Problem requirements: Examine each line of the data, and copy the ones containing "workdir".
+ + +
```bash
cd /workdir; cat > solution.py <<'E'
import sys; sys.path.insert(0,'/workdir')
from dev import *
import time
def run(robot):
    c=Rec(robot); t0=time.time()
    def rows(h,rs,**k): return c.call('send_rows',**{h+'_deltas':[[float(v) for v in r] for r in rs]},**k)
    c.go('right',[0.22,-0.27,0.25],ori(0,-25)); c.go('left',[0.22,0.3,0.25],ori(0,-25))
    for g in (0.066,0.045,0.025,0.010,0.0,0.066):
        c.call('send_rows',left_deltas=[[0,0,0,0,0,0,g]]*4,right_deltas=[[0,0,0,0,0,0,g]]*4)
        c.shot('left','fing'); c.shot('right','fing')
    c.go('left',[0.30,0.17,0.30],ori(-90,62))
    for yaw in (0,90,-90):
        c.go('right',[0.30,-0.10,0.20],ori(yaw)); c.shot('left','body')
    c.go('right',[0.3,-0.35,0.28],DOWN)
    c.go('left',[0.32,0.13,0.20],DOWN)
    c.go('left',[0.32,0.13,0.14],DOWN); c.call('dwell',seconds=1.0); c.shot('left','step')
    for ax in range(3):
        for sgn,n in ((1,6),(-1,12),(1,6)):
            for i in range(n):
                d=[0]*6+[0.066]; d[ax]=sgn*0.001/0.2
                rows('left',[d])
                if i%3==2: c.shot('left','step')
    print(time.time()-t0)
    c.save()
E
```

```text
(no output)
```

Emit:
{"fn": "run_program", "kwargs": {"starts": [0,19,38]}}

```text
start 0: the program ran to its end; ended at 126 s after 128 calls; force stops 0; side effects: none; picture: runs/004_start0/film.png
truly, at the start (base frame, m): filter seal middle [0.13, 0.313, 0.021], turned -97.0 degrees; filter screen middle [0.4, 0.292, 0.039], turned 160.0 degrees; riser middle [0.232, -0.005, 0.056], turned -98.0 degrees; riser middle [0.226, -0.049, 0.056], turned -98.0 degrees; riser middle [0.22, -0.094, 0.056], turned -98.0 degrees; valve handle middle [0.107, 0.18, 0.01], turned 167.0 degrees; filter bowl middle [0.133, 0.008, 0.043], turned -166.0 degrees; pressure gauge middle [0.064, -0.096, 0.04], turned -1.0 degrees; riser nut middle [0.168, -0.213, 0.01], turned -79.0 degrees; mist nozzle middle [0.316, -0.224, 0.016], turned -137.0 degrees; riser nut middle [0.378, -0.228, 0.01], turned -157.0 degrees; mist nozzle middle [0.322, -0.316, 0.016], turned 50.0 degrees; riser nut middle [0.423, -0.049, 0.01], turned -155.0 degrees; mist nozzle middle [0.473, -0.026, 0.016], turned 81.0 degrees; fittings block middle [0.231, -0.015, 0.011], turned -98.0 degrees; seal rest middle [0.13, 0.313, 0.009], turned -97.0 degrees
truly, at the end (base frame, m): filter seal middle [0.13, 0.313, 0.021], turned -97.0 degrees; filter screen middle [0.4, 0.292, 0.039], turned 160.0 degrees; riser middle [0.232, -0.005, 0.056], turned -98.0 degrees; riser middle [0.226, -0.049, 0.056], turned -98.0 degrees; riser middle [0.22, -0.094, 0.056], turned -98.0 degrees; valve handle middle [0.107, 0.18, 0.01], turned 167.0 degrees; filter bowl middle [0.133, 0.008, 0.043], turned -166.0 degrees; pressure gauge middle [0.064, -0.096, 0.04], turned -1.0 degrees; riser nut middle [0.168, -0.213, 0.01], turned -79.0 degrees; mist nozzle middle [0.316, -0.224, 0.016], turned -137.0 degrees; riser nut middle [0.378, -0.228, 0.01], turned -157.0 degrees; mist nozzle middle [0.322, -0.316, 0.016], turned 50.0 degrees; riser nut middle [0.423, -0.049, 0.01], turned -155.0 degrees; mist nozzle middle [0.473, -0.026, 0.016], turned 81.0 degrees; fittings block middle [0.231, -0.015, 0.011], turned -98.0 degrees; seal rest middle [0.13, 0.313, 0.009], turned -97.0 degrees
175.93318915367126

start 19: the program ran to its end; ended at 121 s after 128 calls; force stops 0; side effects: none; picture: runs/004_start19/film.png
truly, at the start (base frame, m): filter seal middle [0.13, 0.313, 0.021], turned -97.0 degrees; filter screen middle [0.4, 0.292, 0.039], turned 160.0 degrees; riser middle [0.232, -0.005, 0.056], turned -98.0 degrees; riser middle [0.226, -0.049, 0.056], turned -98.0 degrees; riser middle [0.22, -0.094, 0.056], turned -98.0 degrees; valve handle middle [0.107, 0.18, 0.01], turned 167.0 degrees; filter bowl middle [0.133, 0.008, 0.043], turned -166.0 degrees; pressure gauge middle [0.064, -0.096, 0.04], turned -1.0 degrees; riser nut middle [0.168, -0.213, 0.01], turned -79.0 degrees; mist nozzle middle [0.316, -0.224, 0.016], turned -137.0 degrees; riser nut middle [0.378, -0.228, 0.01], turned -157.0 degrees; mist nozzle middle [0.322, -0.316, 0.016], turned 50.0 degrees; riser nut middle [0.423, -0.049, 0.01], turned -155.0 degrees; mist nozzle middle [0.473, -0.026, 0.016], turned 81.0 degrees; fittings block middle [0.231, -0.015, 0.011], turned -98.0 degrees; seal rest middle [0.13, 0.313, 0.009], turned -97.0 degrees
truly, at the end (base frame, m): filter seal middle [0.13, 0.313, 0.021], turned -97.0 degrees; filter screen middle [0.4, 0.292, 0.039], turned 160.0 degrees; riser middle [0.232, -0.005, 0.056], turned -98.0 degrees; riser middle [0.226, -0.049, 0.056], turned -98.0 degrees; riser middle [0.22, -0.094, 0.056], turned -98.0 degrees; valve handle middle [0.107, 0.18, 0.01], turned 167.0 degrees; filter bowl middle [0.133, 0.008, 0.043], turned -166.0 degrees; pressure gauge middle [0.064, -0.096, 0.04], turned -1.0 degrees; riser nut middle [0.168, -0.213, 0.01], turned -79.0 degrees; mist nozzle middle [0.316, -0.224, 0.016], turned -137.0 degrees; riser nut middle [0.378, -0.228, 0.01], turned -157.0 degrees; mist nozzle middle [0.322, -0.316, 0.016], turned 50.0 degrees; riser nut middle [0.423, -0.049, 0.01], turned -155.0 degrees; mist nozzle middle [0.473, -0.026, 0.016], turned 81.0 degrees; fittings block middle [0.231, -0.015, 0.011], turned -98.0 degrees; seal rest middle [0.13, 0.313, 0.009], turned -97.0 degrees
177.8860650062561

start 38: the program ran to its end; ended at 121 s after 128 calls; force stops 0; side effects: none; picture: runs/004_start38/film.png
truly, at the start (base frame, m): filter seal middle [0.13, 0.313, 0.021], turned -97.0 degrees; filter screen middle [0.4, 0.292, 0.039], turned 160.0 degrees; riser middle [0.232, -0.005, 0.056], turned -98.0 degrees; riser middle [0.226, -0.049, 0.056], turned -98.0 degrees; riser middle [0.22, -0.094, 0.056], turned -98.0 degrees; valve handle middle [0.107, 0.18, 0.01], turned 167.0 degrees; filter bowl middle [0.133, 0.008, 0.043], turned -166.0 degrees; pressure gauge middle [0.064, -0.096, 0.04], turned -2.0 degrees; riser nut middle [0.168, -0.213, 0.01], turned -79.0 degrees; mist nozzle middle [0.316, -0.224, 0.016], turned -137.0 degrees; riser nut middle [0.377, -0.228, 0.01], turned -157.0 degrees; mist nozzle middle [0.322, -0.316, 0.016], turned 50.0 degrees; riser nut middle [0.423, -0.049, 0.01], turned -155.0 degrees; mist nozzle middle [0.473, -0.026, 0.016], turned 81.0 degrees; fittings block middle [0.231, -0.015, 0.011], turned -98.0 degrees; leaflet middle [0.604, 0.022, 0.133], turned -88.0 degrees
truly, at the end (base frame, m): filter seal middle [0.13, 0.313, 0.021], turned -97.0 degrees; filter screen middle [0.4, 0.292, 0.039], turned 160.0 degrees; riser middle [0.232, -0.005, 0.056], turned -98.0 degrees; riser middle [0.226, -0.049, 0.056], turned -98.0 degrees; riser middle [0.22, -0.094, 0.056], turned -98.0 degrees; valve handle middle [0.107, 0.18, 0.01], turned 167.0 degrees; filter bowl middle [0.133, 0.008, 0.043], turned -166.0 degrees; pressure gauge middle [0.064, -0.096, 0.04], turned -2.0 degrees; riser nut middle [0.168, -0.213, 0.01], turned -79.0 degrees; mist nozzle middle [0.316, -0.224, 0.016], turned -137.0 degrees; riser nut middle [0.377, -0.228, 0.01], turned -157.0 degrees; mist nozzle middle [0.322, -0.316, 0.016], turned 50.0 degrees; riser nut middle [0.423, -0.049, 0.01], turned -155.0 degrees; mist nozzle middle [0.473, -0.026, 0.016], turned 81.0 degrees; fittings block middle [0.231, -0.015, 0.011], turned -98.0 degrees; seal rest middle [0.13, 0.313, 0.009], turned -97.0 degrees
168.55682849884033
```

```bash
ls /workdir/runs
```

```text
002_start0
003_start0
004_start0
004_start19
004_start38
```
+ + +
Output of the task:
cd /workdir; cat > solution.py <<'E'
import sys; sys.path.insert(0,'/workdir')
ls /workdir/runs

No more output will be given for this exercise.